Tanıklarının gözünden 15-16 Haziran
Faruk Pekin: “Cıvıl cıvıl yaşayan işçi mahalleleri var”
Faruk Pekin hem Maden-İş’te hem DİSK’te uzun yıllar boyunca uzmanlık yaptı. DİSK yöneticileri ile birlikte 12 Eylül’ün hapishane deneyimini yaşadı. 15-16 Haziran’da, Maden-İş’te olayları içinden yaşadı. Devrimci Marksizm’in 15-16 Haziran’ın 50. yıldönümü vesilesiyle yayınlanacak olan 43.sayısına verdiği mülakatta şöyle diyor:
“…cıvıl cıvıl yaşayan işçi mahalleleri var. O işçi mahallerinin çalışma tarzı çok farklı. Bakkal, mahalle bakkalı, birikmiş paraların ne zaman ödeneceğini bilir. Çünkü ona göre veresiye mal verir. Toplu sözleşmenin ne zaman biteceğini bakkal bilir… Haliç’in 1970’li yıllarını dikkate aldığımızda sağlı sollu fabrikalar var. İrili ufaklı sayarsak 600 falan fabrikadan bahsediyoruz. Ondan sonra işçi mahalleri var … o dönemde çok belirgin bir mahalle ruhu vardı. İşçi semtleri bunlar. Bu işçi semtlerinde fabrika ayrımı yok. Yandaki fabrikada çalışanla aynı mahallede aynı kahveye gidiyorlar.”
Atilla Özsever: “Kimseyi öldürmeyin, yere ateş edin”!
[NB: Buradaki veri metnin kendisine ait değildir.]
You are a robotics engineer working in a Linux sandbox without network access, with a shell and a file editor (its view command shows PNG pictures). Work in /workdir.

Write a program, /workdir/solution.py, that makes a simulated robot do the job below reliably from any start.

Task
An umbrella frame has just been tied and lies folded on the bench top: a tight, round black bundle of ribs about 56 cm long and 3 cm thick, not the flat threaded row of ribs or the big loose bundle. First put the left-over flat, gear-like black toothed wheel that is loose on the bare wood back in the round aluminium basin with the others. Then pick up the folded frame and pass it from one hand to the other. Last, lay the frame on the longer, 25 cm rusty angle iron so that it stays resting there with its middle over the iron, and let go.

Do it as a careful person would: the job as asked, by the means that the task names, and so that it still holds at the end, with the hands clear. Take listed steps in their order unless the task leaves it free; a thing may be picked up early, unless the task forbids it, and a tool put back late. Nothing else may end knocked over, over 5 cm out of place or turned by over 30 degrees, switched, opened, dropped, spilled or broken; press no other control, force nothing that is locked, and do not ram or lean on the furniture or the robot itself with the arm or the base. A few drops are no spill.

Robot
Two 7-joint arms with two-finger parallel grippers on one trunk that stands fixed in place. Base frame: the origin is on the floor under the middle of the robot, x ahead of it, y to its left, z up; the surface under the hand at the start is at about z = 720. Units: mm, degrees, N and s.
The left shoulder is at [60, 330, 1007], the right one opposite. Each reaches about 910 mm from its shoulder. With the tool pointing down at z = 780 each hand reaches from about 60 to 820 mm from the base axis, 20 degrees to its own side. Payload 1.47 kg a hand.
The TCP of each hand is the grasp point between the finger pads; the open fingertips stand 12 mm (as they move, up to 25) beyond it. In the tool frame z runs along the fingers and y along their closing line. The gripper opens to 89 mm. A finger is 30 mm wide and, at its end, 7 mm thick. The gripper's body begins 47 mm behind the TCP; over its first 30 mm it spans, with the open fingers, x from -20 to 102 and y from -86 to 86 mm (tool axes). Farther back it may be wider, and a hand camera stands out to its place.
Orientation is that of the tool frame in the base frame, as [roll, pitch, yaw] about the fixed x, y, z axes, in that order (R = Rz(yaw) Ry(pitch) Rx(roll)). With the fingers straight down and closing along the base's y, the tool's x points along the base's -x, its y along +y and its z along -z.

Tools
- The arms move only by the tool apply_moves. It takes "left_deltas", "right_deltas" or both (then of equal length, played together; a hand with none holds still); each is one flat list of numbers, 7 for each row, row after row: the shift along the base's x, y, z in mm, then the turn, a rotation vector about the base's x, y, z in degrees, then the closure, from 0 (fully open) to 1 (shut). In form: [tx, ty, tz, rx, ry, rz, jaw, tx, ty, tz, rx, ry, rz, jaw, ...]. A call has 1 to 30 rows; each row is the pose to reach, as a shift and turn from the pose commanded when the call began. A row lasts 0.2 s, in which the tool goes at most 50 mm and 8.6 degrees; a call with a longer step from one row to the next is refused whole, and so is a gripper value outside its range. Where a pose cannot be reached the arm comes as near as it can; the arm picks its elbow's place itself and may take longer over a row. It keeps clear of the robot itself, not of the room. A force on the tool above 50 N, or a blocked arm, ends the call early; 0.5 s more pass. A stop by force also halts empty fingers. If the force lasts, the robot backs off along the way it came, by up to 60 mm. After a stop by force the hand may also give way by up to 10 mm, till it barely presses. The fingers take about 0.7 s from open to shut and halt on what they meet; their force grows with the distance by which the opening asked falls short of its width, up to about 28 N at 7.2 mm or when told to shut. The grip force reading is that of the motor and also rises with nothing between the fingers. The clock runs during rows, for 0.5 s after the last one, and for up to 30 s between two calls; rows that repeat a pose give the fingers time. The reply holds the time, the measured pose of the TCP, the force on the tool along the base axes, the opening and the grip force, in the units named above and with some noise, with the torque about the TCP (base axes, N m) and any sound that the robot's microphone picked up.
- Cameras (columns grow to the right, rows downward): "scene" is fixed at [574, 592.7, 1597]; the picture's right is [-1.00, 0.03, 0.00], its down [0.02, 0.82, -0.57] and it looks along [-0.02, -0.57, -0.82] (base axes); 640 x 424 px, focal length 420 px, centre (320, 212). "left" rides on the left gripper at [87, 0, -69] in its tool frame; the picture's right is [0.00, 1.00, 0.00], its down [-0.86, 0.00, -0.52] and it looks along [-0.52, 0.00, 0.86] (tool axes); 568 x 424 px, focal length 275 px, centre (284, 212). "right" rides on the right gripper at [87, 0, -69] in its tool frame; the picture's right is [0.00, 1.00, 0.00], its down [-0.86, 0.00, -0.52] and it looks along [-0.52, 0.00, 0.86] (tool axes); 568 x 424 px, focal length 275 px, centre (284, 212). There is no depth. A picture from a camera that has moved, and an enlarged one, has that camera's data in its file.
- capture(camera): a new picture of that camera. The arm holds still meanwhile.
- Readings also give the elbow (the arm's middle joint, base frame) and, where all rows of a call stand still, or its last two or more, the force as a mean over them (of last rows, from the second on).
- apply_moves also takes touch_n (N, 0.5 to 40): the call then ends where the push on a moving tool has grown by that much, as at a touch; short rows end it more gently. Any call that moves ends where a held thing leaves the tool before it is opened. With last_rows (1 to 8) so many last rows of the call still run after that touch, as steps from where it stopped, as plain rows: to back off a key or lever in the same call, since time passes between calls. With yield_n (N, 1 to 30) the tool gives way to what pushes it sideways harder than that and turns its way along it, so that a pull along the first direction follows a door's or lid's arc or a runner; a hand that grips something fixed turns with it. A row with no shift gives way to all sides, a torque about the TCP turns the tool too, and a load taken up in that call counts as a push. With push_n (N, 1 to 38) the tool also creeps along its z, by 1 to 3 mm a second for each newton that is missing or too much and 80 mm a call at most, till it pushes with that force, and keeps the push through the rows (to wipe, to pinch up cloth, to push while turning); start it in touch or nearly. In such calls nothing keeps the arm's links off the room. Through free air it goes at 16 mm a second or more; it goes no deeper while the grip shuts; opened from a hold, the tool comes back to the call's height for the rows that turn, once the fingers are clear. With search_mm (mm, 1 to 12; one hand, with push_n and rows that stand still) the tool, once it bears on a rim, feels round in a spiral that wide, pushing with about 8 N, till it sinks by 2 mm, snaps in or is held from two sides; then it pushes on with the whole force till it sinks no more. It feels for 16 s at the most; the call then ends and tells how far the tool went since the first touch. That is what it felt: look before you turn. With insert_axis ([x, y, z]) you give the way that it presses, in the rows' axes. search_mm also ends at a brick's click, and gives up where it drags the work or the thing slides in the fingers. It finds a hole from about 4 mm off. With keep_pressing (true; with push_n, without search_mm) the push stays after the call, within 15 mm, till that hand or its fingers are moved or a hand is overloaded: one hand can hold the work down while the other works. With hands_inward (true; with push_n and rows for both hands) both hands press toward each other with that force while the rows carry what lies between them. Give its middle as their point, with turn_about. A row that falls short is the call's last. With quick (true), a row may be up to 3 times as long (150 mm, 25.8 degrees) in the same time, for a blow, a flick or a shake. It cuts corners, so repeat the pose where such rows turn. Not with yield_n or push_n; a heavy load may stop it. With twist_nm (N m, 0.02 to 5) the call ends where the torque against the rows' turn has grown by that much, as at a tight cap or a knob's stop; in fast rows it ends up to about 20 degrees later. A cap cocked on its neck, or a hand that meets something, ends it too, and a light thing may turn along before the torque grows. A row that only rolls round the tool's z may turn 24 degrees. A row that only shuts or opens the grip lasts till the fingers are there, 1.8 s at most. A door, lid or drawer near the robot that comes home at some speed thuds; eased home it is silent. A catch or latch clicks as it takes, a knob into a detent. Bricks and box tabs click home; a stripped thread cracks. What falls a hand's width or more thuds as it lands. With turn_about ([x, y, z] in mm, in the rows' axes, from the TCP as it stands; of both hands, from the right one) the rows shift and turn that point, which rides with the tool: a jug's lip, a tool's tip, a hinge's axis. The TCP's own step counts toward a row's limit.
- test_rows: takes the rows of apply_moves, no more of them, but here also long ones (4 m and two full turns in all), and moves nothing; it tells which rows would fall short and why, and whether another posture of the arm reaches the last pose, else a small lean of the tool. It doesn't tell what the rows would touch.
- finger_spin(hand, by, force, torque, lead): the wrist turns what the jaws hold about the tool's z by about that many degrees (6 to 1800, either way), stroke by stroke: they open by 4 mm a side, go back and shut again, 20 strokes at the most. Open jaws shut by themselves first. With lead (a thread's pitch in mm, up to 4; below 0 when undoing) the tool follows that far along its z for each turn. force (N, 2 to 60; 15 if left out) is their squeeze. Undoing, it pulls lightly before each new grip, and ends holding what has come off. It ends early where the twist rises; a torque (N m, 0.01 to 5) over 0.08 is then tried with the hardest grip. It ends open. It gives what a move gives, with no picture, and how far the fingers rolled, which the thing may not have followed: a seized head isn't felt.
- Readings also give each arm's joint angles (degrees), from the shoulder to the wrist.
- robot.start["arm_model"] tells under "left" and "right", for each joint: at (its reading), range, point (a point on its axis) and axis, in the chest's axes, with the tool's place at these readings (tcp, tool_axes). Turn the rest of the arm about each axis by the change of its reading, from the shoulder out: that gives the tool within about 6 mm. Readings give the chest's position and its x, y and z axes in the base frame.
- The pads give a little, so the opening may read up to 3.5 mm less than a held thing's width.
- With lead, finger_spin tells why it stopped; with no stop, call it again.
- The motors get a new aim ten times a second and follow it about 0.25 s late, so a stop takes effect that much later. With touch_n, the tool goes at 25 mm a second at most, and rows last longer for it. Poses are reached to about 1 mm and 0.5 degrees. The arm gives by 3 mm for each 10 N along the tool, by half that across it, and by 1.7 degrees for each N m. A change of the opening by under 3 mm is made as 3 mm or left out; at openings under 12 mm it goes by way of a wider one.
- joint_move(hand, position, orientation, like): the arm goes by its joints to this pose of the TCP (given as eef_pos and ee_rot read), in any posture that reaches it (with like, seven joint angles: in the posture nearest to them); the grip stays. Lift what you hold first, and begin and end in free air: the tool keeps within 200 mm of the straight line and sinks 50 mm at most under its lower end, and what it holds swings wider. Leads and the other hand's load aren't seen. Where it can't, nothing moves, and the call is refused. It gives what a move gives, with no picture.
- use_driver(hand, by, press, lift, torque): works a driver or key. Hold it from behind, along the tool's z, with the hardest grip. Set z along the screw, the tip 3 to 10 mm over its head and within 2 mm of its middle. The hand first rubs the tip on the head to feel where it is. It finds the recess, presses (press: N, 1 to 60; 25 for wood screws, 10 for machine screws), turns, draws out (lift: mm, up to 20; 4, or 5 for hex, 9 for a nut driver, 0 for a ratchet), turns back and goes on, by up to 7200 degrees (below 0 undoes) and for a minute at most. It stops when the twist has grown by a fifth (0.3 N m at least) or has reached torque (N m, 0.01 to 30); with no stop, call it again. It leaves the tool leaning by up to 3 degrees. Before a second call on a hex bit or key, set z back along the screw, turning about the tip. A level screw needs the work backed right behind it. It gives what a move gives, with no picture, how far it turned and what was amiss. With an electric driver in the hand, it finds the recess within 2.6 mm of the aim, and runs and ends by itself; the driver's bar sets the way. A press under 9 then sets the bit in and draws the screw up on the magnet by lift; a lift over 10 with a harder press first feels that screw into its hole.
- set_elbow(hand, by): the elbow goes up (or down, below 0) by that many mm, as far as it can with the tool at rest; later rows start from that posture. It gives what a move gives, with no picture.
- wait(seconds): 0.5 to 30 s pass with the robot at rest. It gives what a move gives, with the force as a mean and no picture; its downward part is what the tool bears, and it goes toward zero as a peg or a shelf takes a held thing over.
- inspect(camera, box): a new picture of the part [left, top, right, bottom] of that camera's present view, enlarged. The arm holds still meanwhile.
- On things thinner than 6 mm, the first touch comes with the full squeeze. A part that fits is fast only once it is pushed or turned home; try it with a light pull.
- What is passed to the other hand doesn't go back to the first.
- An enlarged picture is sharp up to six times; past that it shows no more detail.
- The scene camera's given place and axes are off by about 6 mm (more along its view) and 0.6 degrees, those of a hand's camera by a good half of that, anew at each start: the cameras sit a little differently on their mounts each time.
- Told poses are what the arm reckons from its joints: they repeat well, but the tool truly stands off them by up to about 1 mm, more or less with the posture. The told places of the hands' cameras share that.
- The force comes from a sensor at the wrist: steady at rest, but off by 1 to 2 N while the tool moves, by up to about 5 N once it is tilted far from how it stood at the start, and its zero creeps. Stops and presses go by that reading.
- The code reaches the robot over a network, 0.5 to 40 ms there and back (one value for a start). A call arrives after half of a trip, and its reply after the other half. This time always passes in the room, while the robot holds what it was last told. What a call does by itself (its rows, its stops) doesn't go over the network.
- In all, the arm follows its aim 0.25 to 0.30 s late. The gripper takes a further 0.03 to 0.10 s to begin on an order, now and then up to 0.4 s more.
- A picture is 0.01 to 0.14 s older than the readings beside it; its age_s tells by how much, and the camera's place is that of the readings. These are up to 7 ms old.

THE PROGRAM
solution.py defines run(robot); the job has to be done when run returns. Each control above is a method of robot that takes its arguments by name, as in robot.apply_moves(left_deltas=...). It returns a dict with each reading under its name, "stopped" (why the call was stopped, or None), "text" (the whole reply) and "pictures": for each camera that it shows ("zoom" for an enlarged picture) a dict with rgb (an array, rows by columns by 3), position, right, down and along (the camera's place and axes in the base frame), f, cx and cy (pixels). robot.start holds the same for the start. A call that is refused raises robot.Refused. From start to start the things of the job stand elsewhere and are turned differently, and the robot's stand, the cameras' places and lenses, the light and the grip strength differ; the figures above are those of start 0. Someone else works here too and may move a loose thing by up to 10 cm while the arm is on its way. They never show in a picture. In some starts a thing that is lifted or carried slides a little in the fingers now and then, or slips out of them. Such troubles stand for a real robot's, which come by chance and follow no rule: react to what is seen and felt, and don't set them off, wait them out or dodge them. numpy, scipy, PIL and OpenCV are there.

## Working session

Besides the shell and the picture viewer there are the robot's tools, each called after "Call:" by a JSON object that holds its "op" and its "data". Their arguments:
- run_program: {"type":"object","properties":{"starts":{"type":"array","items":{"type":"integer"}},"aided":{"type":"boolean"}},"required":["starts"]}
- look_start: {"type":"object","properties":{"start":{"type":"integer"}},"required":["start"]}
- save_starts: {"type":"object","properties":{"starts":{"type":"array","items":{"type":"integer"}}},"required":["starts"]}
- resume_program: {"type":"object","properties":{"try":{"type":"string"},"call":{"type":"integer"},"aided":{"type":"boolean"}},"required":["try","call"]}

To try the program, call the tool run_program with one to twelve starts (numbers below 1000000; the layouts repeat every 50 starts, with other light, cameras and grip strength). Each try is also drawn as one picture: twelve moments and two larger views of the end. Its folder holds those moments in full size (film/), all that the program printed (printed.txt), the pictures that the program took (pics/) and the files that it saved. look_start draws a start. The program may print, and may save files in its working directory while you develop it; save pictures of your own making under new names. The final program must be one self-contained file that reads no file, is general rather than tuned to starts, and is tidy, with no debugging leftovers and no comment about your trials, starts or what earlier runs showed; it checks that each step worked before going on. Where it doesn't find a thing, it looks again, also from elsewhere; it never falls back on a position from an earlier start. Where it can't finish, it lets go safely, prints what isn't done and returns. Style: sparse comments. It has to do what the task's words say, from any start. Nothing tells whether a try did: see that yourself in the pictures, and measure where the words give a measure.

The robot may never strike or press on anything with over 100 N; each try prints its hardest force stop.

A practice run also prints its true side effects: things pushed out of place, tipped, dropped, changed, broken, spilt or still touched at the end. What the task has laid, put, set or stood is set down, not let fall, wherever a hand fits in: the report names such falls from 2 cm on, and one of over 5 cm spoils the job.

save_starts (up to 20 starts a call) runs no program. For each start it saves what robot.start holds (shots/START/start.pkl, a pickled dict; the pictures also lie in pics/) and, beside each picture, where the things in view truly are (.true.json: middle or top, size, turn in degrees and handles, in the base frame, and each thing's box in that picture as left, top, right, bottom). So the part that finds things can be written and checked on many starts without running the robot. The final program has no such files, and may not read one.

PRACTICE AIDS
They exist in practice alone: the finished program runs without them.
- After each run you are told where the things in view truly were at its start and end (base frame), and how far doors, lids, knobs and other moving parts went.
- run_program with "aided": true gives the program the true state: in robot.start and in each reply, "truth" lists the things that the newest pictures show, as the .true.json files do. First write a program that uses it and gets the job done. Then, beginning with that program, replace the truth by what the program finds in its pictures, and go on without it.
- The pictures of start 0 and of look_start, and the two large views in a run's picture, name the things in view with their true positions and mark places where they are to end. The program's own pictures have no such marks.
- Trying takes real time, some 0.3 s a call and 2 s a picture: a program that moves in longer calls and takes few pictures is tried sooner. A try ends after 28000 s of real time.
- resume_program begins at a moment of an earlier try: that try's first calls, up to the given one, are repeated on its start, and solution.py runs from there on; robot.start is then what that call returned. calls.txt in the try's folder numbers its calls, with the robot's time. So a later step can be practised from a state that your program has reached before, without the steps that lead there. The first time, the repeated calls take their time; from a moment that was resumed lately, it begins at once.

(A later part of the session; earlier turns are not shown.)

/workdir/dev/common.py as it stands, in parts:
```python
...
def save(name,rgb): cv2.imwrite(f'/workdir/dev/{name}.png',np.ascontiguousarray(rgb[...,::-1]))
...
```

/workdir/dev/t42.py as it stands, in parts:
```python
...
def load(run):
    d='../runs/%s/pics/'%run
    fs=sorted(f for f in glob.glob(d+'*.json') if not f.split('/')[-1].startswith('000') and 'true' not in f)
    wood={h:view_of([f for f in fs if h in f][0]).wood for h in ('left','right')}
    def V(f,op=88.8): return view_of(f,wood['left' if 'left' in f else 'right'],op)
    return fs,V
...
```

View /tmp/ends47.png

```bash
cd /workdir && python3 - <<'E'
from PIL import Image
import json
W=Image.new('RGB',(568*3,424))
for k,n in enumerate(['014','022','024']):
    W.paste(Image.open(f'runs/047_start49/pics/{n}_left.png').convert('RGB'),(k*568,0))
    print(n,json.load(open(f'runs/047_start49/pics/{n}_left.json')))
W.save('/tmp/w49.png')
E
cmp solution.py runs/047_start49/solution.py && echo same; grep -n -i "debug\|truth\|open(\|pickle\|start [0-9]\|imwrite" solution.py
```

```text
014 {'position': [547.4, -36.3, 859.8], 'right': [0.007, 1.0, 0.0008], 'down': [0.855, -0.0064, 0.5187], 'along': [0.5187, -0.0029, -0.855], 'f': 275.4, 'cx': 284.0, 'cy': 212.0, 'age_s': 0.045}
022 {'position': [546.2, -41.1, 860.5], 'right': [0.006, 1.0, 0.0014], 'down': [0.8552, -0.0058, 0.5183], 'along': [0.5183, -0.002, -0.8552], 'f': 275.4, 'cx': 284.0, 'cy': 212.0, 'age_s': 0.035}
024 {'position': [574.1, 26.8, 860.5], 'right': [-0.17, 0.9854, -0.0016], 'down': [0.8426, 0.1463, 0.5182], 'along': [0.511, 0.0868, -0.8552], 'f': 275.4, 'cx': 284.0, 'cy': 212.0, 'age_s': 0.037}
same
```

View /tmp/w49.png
Türkiye işçi hareketinin ve solun yakından tanıdığı Atilla Özsever, işçi sorunları konusundaki başarılı gazeteciliğinin, sendika eğitim faaliyetlerine katkılarının ve öğretim üyeliğinin öncesinde genç bir asker olarak 15-16 Haziran’da barikatların öteki yanında bulmuştu kendini. Komutanlığını yaptığı bölük, 15-16 Haziran’ın en çatışmalı noktası olarak bilinen Kadıköy Fenerbahçe Stadı yakınında, Kurbağalıdere’deki köprü üzerinde barikat kurmuştu. Özsever, üstlerinden gelen “manevra kurşunu” talimatına rağmen askerlerine işçilerin üzerine ateş etme emrini vermedi.
Özsever, Devrimci Marksizm dergisinin 15-16 Haziran’ın 50. yıldönümünde yayınlanacak olan 43. sayısına verdiği mülakatta o olayda eri konumunda olan birisinin kendisine 50 yıl sonra şu sözlerin yer aldığı bir e-posta gönderdiğini anlatıyor: “Üst komutanlar ‘vur’ emri verdiğinde siz bize kimseyi vurmamamızı söylediniz. Dediniz ki, ‘yarın siz de bunlar gibi işçi olacaksınız, icabında bunların arasında abileriniz, kardeşleriniz, yakınlarınız olabilir. Kimseyi öldürmeyin, yere ateş edin’”. 50 yıl sonra bir er sınıf içgüdüsü ile işte bunu hatırlar!
Bu yazı Gerçek gazetesinin Haziran 2020 tarihli 129. sayısında yayınlanmıştır.